Pero todo tiene un por qué, si hay riqueza, si la industria crece, si la torta se expande, cómo se reparte para que la gran mayoría de los trabajadores y ciudadanos con ingresos estén por debajo de la línea de pobreza.

Por más que algunos se enojen la inflación en la Argentina tiene un componente estructural de especulación que no es otro que la puja distributiva por ver quién se queda con más torta.

En el primer trimestre de este año la emisión fue cero (0.15 del PBI) y los dólar blue y bursátil que, según dicen los productores y vendedores, es el que usan para fijar precios bajo 20 pesos, las tarifas no han aumentado, excepto algún movimiento en la logística y paritarias nada fue a la suba sin embargo esta semana nos enteraremos que la inflación de marzo estará cerca del 6 por ciento y la del primer trimestre será la más alta en muchísimos años.

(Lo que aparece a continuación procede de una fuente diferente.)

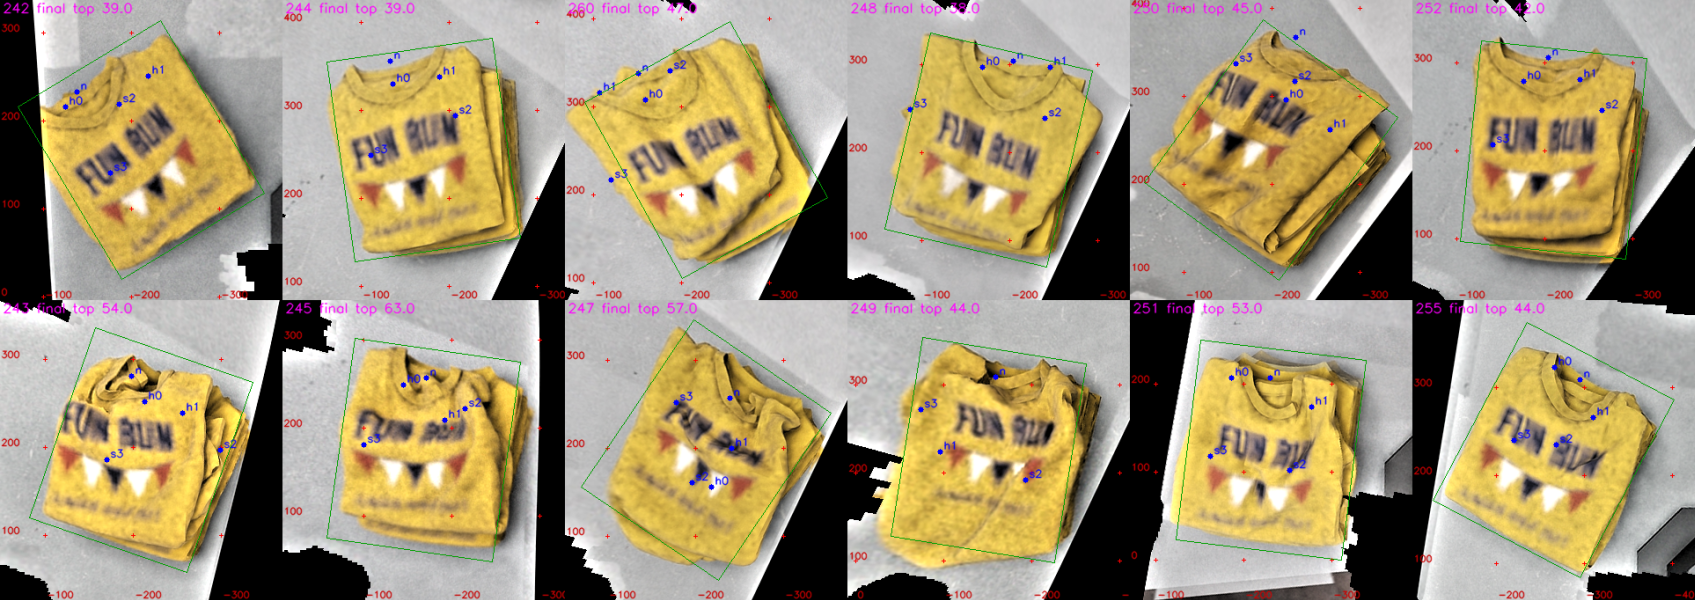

Pero si la torta o Valor Agregado Bruto se expande qué pasa, recurrimos a un trabajo de la CELAG que da la explicación al tema

Desde enero de 2016 a fines del 2021 la ganancia empresarial creció un 523 por ciento, la inflación un 474 por ciento y los salarios un 335 por ciento.

Para más datos la participación de los trabajadores y ciudadanos con ingresos en el Valor Agregado Bruto o se la torta a fin de 2015 era del 51% (el famoso fifty/ fifty) hoy se redujo al 42.7%.

Allí el gran desafío que tiene el Gobierno en lo que queda de su mandato, pero ya no solo por su futuro político sino por el futuro de todos.

Pero para no quedar siempre en el diagnóstico y provocar el debate vamos a recurrir al titular de la CELAG el economista, politólogo y asesor de varios gobiernos y movimientos políticos latinoamericanos y españoles que hace unos días escribió un interesante artículo desafiando con algunas preguntas disruptivas que hacemos nuestras y como dice él "con el ánimo de llevarle la contraria a los fanáticos de lo imposible".

¿Es posible eliminar la exención en el impuesto a las ganancias que goza el Poder Judicial en Argentina, y recaudar 42 mil millones de pesos (0,11 % del PIB o 4,15 % del total del gasto tributario)?

¿Es posible hacer que los grandes conglomerados empresariales en Argentina paguen el tipo impositivo legal, 30 %, en vez de lo que están realmente pagando, el tipo efectivo real, 4,1 % (año 2019)?

¿Es posible aplicar en Argentina el tipo impositivo a las ganancias de la banca privada que tiene Bolivia, para obtener en una década la mitad de lo que se le debe al FMI?

¿Es posible limitar el cobro de comisiones y tasas de interés usureras a la banca y otras entidades financieras para aliviar el problema de la deuda de los hogares que afecta a la gran mayoría? ¿Es posible un plan urgente para resolver esa asfixiante deuda familiar?

¿Es posible aumentar el salario mínimo a 100.000 pesos por mes? (como primer paso para compensar el desequilibrio entre la masa salarial acumulada en el periodo 2016-2021 (335 %) y el crecimiento de los precios (474 %) y los beneficios empresariales (523 %).

¿Es posible imponer multas notables sobre las prácticas oligopólicas en materia de precios de bienes básicos?

¿Es posible fijar otras condiciones de juego para unas pocas empresas distribuidoras de electricidad que dejan sin luz a la gente de manera frecuente?

¿Es posible disponer de una agencia pública de vivienda que logre que este mercado no sea beneficioso sólo para unos pocos?